Title: The way things are

Author: Tears for Aurora

Dedications: To the girl who made my life hell. But more to the one who has taken my heart and filled it to the brim with love and desire.

A/n: This is the epilouge of an era. A book that has been closed.


The look on her face kills me. But no, this isn't my fault. Goddess, it's never been my damn fault. If I had actually done some wrong to her I could understand why she is looking at me as though I broke her favorite chess set. But no, once again it was her, she chose not to work this out. She chose to evoke silence rather than reason. So why is it I feel as though I've betrayed her? Silly of me really.

Of course to top off the guilt pie I've got shame ice cream. I feel like my robes are two sizes too tight. I feel as though she can see right through them, the clothes beneath them and past my underthings to my core. That one part of myself I denied her for so long and finally gave over to her as surely as anything. Now that I had given it to her, there was no asking for it back.

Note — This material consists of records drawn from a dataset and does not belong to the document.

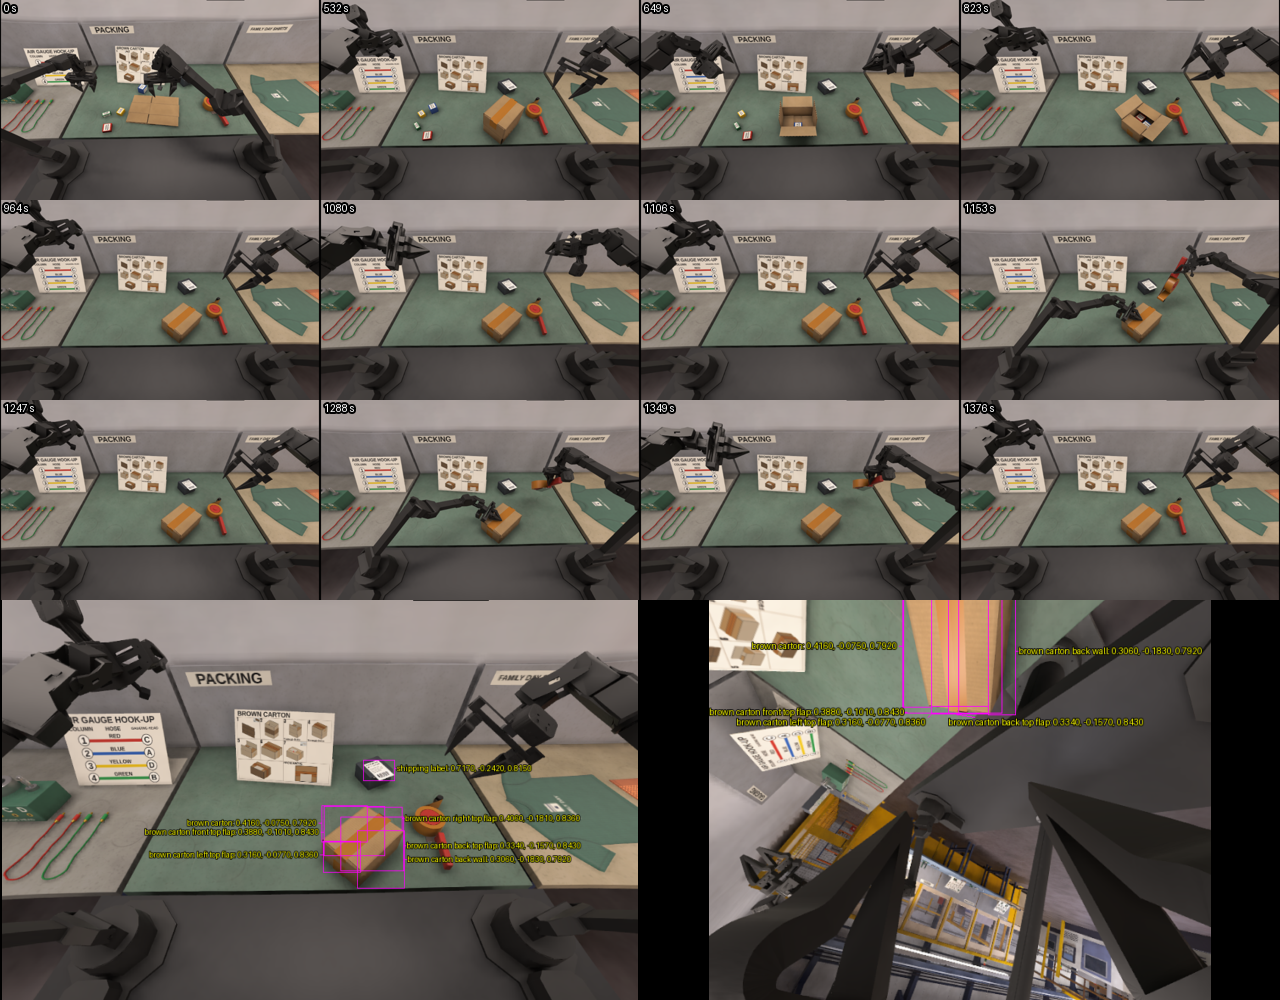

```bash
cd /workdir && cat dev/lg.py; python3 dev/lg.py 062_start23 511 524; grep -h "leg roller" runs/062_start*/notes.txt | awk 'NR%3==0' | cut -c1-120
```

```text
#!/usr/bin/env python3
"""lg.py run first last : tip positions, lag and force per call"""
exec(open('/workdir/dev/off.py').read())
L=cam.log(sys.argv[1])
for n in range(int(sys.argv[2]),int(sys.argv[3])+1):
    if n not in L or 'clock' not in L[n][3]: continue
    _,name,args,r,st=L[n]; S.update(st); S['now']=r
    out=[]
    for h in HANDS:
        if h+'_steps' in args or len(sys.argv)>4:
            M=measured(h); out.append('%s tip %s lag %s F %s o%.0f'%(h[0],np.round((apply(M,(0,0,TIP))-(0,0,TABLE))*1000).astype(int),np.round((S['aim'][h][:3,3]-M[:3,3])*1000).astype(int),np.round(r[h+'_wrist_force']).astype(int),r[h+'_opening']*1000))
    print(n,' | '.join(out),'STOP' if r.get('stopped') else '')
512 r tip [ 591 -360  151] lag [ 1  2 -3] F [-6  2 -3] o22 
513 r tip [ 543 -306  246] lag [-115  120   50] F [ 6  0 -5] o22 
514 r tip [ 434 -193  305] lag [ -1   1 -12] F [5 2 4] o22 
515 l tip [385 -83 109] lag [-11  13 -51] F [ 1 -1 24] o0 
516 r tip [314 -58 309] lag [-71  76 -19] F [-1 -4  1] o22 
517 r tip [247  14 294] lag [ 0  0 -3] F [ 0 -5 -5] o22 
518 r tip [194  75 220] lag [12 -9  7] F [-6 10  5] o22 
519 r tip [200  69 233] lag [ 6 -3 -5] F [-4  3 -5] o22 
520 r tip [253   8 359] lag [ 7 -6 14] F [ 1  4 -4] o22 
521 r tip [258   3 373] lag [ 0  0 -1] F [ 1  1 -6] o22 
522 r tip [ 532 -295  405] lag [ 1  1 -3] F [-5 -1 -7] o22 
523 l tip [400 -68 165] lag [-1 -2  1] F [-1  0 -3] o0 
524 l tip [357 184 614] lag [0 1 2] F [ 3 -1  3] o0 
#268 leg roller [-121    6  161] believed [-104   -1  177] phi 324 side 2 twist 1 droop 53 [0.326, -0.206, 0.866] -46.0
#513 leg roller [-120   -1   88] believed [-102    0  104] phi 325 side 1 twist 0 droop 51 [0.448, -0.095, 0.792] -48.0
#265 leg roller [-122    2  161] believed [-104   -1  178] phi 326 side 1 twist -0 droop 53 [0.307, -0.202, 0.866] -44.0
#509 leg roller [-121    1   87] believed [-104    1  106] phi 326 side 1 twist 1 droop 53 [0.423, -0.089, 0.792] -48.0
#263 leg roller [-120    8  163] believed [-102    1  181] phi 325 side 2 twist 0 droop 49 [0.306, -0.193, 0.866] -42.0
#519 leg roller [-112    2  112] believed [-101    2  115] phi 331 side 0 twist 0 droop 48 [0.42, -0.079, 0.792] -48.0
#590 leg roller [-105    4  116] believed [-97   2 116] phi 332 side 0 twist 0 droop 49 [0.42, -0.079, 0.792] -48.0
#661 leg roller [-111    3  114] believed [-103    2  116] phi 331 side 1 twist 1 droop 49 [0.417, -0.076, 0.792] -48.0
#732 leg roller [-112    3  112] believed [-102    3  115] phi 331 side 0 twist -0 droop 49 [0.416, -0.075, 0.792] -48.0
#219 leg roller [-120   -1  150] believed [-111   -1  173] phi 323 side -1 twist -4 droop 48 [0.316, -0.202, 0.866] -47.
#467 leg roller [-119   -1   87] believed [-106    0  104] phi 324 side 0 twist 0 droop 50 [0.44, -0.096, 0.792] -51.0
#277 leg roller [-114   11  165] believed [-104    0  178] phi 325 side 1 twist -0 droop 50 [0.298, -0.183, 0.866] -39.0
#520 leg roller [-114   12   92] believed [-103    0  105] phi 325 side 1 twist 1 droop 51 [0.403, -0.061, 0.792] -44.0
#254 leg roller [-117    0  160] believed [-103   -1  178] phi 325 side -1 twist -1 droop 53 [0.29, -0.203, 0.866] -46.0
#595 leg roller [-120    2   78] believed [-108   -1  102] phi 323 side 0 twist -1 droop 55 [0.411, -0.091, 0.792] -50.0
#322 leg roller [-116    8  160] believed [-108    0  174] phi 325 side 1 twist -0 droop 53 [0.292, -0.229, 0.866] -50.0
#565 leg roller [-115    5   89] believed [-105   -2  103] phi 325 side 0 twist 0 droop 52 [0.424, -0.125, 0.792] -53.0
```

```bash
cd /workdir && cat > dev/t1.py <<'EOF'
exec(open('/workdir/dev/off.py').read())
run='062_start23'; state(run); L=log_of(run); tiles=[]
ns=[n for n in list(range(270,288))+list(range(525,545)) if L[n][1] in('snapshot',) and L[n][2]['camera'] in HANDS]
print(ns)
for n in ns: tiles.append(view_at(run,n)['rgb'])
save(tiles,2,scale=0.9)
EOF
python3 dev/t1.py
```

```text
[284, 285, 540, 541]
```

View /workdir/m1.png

This wouldn't be so terrible if the memory would quit playing in my head like a rerun of an old television program. I could deal with that if the commercials weren't all advertisements of every time we've broken apart. Even that wouldn't be so horrible if the reruns didn't cause my sex to flow like a river. I shift in my seat and catch a sharp whiff of my own arousal. My rationale tells me to calm down, no one else can see the exchange that is going on between the two of us. Ignorant little lions are these, they see not the way my face flushes whenever she looks at me.

She sees it though. I see contempt in her gaze. My blood all but stops as rage fills my heart. I think back to that day. Why couldn't she have used these feelings of anger in her love making? I'm certain it would have been better. I think back to all of the times that she told me that I was going far too slow for her. I recall her unsteady hand, the way she was far too gentle for me to take anything away from her pathetic attempts to give me some sort of release. I think again of how she never really got me off, my getting her off had gotten me off. I feel more like a butch now than I ever have before.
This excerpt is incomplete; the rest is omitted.